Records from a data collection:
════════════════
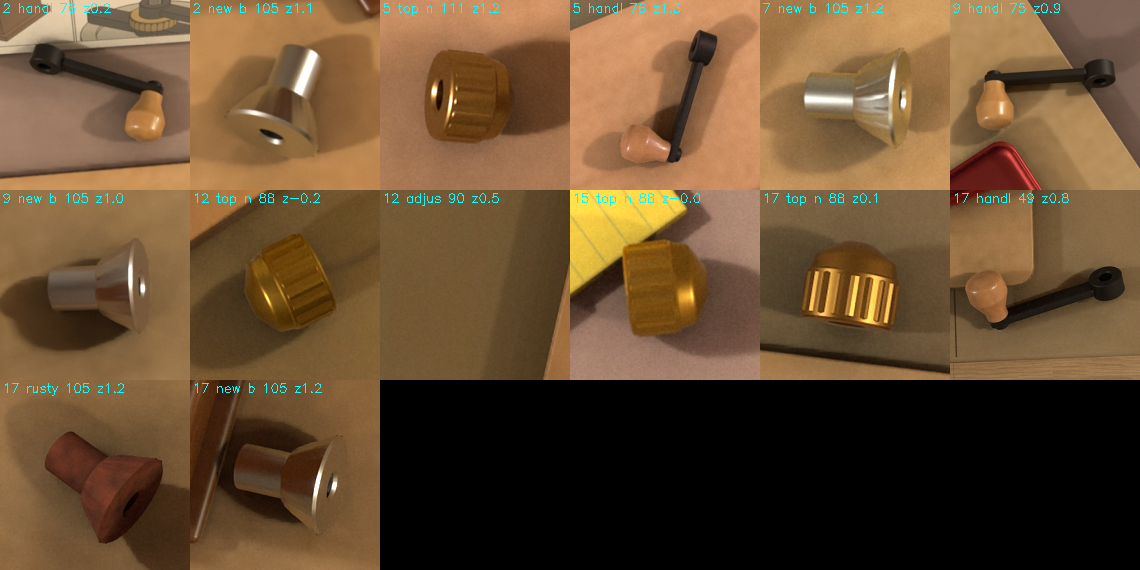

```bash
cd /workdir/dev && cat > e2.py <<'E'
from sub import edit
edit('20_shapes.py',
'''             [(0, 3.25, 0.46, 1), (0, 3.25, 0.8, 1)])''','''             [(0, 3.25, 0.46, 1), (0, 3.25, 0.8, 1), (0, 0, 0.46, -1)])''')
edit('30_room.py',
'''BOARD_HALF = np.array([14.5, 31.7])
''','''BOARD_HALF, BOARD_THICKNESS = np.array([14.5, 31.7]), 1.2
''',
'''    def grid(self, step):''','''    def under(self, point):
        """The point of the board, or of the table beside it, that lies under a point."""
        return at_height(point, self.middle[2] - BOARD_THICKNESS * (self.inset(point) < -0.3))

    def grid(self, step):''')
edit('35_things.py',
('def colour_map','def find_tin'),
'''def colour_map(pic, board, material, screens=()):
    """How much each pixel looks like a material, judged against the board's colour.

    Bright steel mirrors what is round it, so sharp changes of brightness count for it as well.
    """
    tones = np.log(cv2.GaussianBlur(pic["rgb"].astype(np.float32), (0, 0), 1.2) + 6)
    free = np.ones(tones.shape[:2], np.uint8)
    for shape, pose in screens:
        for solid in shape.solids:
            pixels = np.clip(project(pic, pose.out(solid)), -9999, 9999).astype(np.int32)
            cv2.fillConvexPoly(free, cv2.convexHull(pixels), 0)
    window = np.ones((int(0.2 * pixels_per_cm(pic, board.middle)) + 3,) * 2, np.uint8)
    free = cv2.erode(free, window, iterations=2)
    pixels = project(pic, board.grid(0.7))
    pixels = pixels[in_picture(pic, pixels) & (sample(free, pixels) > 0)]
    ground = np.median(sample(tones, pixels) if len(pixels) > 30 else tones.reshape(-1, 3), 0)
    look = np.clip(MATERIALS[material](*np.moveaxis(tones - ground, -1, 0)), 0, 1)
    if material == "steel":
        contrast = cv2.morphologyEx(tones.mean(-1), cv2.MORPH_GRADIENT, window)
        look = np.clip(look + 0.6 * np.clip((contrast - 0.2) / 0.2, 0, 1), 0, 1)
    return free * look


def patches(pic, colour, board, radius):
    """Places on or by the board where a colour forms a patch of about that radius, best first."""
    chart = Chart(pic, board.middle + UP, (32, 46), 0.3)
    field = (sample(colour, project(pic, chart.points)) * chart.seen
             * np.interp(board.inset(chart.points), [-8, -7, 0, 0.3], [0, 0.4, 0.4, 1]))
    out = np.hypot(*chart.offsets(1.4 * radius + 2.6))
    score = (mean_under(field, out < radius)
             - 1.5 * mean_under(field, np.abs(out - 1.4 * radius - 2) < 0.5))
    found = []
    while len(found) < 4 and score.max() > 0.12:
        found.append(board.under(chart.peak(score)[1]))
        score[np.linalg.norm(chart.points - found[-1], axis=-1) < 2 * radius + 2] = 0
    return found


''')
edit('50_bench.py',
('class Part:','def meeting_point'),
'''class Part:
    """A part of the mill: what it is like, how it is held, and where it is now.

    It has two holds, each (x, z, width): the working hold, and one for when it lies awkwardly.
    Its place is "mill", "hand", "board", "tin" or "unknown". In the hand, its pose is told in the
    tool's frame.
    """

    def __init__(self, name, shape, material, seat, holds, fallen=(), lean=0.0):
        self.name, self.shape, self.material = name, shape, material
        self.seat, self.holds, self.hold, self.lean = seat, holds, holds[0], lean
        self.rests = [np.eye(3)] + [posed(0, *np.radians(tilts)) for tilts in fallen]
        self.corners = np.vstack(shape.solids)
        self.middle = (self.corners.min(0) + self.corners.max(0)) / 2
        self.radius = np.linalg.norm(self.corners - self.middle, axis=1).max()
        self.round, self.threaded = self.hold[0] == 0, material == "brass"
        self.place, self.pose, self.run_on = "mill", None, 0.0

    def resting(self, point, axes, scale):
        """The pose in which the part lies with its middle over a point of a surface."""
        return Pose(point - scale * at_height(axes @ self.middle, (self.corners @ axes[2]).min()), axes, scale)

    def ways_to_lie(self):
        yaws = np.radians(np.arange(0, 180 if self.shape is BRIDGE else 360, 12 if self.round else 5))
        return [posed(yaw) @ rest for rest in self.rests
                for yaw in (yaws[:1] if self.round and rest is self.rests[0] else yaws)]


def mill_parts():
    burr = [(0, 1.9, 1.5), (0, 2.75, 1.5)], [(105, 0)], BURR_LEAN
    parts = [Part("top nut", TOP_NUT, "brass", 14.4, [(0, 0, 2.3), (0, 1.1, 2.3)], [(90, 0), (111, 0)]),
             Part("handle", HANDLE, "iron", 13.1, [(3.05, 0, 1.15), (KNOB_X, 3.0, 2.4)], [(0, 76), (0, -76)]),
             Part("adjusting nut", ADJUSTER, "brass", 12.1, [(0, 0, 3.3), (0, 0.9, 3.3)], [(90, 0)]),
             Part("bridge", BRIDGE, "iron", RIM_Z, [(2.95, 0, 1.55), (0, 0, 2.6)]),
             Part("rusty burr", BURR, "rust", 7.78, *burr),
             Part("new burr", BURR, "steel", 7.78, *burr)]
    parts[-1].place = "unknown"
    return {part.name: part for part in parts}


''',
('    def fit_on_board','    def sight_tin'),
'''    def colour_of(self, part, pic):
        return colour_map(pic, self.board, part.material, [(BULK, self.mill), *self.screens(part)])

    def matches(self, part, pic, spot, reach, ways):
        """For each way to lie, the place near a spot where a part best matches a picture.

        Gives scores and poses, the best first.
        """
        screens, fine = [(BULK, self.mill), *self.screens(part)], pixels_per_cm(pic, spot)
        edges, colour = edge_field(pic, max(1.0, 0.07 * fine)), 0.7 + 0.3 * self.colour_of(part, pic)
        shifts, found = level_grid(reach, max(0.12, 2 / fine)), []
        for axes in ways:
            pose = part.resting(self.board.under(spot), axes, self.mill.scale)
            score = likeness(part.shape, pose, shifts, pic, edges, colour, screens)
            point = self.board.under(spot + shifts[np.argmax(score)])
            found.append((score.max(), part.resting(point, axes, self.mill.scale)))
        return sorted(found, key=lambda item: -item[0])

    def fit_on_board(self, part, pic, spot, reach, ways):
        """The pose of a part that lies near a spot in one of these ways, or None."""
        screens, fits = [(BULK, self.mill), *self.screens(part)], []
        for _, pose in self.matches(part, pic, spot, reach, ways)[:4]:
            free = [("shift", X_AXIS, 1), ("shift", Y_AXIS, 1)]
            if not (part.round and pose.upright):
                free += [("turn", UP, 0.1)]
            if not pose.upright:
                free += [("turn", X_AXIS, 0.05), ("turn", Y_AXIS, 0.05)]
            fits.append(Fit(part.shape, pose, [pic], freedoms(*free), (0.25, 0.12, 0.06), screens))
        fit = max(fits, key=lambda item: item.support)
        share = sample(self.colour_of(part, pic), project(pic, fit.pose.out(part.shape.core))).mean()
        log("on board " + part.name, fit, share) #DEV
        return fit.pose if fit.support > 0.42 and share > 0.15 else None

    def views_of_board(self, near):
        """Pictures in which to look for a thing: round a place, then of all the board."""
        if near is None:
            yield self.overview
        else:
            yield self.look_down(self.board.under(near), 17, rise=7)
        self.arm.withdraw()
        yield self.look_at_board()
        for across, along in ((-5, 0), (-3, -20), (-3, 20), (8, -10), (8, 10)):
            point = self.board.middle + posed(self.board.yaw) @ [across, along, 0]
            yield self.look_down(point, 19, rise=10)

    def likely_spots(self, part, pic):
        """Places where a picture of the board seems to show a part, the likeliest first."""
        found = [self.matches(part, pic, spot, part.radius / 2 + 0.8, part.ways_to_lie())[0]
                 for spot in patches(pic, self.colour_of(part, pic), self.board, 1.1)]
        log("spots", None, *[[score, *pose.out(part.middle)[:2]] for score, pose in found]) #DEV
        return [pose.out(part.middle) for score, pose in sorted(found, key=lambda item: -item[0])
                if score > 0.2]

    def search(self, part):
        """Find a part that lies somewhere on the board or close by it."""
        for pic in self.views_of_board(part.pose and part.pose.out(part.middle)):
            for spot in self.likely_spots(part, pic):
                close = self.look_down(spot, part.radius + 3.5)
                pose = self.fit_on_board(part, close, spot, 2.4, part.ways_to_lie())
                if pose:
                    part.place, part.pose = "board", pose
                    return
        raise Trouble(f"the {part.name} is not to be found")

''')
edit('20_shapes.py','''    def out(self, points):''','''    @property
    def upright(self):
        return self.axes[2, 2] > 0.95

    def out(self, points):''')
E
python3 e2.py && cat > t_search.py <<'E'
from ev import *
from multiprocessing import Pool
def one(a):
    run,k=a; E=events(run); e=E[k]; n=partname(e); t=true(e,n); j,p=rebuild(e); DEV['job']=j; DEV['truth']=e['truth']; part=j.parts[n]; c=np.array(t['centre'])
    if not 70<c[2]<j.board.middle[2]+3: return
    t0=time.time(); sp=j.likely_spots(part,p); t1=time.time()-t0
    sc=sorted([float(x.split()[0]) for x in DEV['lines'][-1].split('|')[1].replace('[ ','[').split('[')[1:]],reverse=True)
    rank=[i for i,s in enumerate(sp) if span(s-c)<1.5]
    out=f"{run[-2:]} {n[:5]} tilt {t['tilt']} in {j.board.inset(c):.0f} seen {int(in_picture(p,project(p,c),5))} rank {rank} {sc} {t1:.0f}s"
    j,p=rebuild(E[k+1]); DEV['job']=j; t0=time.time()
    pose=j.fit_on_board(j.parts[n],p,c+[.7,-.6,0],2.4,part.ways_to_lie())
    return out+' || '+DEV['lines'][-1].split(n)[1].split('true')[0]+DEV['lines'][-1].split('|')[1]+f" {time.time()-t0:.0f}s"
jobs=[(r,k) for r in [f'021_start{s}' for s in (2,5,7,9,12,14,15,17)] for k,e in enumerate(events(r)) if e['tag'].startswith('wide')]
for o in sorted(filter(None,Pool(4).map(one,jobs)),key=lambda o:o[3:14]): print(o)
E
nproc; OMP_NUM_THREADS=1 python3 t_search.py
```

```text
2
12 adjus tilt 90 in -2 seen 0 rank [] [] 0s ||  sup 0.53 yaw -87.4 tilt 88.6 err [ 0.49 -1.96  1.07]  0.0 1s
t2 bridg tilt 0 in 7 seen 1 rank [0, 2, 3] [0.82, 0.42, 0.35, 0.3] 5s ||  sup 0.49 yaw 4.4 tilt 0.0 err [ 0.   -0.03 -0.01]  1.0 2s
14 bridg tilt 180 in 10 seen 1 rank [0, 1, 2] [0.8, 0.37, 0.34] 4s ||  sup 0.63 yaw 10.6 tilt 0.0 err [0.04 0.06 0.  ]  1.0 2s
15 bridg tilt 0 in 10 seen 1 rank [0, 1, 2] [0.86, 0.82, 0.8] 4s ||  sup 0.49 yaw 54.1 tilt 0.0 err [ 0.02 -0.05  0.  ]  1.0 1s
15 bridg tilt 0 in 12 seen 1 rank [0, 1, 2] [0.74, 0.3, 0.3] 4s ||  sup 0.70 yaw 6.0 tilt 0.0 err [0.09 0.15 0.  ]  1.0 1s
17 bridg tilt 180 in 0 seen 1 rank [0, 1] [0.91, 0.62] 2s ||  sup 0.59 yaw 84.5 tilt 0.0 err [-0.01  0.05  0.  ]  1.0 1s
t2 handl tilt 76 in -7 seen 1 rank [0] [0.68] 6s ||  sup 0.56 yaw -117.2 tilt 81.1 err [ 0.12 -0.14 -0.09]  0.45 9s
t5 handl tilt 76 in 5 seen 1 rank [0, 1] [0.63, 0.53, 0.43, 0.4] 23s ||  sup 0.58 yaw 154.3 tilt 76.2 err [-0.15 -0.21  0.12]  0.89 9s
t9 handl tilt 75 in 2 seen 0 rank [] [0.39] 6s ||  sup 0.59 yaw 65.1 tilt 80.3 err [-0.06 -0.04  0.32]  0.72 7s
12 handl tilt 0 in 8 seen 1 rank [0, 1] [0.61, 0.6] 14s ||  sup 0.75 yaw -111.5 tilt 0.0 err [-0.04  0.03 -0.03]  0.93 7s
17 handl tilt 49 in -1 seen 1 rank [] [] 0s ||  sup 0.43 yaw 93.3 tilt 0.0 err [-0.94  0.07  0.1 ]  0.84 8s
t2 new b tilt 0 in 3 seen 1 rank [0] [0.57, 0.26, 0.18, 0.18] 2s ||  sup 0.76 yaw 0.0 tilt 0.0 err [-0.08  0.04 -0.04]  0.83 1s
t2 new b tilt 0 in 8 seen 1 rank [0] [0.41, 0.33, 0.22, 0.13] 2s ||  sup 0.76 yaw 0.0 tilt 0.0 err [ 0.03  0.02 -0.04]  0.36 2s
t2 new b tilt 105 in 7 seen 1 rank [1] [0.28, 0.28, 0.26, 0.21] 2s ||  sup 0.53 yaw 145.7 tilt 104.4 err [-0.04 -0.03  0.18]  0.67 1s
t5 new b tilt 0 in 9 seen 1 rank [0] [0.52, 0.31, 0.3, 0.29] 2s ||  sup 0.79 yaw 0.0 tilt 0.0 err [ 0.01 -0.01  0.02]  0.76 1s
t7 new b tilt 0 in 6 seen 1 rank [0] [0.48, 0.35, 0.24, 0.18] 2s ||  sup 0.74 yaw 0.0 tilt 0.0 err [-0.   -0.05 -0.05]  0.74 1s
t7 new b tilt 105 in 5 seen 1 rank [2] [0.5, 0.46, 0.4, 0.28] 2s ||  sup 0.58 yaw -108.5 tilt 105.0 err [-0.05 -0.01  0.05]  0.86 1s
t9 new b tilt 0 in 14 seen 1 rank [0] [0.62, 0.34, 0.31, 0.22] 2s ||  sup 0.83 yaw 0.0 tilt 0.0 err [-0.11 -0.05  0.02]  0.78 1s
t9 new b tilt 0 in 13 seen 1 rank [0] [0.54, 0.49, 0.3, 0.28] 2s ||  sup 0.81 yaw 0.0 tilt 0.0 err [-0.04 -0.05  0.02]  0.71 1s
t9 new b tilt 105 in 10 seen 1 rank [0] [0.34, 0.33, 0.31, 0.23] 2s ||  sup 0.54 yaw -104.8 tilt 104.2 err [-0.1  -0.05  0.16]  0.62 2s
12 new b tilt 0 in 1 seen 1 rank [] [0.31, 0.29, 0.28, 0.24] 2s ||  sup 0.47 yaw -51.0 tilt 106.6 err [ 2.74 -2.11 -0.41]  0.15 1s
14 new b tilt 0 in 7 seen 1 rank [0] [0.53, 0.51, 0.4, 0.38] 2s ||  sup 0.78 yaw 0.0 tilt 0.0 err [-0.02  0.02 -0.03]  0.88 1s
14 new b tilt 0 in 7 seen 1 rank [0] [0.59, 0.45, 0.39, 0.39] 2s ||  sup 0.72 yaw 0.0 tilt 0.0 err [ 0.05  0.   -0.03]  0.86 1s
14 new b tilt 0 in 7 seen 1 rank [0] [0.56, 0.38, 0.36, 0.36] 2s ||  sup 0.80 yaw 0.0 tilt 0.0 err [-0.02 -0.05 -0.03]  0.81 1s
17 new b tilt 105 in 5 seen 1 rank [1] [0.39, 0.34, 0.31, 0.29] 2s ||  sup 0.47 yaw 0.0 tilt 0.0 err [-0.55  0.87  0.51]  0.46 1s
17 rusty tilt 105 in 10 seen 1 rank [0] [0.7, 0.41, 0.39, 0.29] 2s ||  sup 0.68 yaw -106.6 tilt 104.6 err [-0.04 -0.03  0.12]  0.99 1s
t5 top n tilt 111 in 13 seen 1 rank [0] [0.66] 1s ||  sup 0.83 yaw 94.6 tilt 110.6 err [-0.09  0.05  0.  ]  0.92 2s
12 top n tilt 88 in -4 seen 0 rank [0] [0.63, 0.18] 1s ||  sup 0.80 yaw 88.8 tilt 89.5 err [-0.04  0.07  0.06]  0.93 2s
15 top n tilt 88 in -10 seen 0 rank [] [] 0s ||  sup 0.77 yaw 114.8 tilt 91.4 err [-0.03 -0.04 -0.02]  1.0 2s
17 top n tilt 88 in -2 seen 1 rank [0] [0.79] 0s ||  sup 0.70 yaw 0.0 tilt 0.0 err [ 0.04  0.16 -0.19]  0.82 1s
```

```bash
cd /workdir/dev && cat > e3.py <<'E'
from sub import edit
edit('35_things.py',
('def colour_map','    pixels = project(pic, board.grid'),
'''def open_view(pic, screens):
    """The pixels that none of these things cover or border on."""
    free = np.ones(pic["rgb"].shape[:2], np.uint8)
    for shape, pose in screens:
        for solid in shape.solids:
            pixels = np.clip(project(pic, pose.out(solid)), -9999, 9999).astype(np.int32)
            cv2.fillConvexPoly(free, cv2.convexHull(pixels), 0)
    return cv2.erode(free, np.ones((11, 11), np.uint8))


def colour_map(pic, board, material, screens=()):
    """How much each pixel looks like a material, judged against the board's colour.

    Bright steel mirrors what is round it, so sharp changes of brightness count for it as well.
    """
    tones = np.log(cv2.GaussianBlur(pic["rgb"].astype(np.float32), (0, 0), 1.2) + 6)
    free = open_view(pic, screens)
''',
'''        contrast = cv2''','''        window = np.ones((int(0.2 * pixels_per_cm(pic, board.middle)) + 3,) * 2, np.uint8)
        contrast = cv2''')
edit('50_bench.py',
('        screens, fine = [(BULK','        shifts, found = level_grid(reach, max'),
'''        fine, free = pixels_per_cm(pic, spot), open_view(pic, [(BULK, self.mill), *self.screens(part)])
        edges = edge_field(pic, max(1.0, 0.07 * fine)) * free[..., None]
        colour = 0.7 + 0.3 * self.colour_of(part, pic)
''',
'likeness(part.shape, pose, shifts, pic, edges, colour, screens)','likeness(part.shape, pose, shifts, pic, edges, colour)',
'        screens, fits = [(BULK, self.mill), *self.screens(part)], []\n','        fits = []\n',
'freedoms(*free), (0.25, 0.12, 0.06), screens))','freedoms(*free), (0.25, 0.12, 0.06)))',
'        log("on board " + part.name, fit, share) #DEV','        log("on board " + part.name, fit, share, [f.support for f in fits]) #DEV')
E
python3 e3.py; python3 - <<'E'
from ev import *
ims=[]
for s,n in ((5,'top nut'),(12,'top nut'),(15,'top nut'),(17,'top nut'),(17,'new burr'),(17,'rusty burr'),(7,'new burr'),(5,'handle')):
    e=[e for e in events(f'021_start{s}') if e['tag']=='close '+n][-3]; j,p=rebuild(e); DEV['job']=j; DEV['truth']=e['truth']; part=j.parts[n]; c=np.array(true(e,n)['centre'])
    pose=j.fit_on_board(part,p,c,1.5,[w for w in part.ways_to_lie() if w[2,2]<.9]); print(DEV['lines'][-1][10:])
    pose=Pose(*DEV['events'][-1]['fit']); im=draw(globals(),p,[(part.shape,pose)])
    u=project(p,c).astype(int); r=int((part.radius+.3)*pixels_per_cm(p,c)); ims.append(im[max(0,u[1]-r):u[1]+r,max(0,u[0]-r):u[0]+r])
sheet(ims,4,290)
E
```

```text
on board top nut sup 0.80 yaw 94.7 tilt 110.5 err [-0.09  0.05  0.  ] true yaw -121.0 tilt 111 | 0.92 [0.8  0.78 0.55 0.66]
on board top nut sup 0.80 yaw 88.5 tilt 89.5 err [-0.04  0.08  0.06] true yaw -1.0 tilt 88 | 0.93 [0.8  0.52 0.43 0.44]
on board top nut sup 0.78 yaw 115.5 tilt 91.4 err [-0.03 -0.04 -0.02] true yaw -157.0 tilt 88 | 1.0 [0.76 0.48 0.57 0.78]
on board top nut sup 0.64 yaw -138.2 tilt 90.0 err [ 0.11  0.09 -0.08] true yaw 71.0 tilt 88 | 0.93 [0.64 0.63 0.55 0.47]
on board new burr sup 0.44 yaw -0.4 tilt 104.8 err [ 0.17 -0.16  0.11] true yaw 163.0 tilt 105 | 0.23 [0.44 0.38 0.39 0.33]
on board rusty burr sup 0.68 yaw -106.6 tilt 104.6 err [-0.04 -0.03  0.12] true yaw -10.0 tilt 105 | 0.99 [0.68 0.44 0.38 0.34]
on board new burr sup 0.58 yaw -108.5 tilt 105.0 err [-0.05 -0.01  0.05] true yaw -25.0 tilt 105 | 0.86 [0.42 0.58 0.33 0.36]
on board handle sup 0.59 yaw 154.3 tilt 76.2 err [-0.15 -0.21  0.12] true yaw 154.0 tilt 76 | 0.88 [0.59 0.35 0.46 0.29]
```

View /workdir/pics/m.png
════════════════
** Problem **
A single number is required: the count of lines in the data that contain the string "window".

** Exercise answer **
4